Working on a Covid unit was more or less exactly the kind of work I had dreamed about doing when I embarked on the circuitous path that would take me to nursing. I love almost every aspect of the work — it’s just comically different than what I had pictured as a young, idealistic scholar. Reading AIDS memoirs like Mark Doty’s Heaven’s Coast, I imagined myself massaging the aching feet of beautiful, if gaunt, young men and explaining the dying process to their brilliant poet-lovers in pellucid language they would find both helpful and moving. Seeing my name in the acknowledgements to the autobiography would bring a bittersweet smile to my face.

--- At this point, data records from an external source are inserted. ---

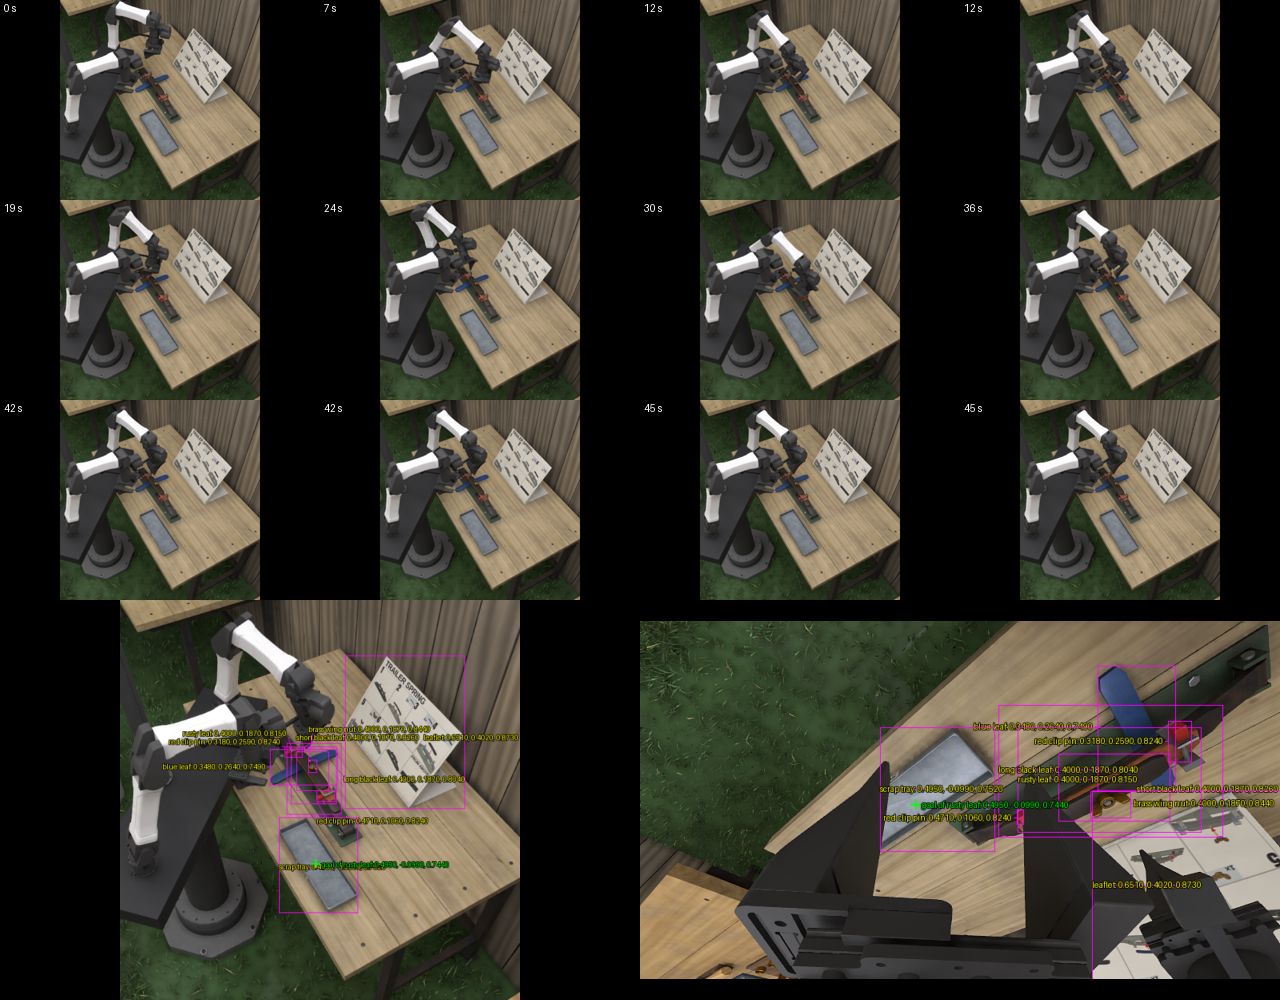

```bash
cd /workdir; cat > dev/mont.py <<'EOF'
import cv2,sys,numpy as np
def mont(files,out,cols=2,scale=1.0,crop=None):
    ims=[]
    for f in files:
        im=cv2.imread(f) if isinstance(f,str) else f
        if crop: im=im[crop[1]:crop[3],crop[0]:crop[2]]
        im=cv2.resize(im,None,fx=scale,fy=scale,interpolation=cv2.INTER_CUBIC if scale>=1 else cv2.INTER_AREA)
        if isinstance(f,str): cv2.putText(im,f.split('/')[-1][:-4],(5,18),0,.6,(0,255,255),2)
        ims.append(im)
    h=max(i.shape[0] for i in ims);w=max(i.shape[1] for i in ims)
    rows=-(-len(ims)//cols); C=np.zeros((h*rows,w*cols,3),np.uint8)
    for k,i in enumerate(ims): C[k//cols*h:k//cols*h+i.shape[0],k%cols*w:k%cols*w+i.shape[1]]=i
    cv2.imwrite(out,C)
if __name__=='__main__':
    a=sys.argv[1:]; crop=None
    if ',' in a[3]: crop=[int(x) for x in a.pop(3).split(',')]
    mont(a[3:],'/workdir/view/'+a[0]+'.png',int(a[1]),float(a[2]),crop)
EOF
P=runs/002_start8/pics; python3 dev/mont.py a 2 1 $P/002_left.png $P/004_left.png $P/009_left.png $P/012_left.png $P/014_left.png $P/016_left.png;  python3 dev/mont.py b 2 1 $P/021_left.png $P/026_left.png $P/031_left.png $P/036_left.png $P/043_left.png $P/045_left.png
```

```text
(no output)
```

Well, perhaps I wasn’t that idealistic. I knew it would be a messy job. My grad-student friends laughed (or rolled their eyes) when I announced that I didn’t see much difference between wiping butts and grading undergraduate essays, but I was right that my relative indifference to the sight and smell of bodily fluids would serve me well as a health-care professional. In almost every other respect, my work as a nurse is completely different than what I imagined as a graduate student.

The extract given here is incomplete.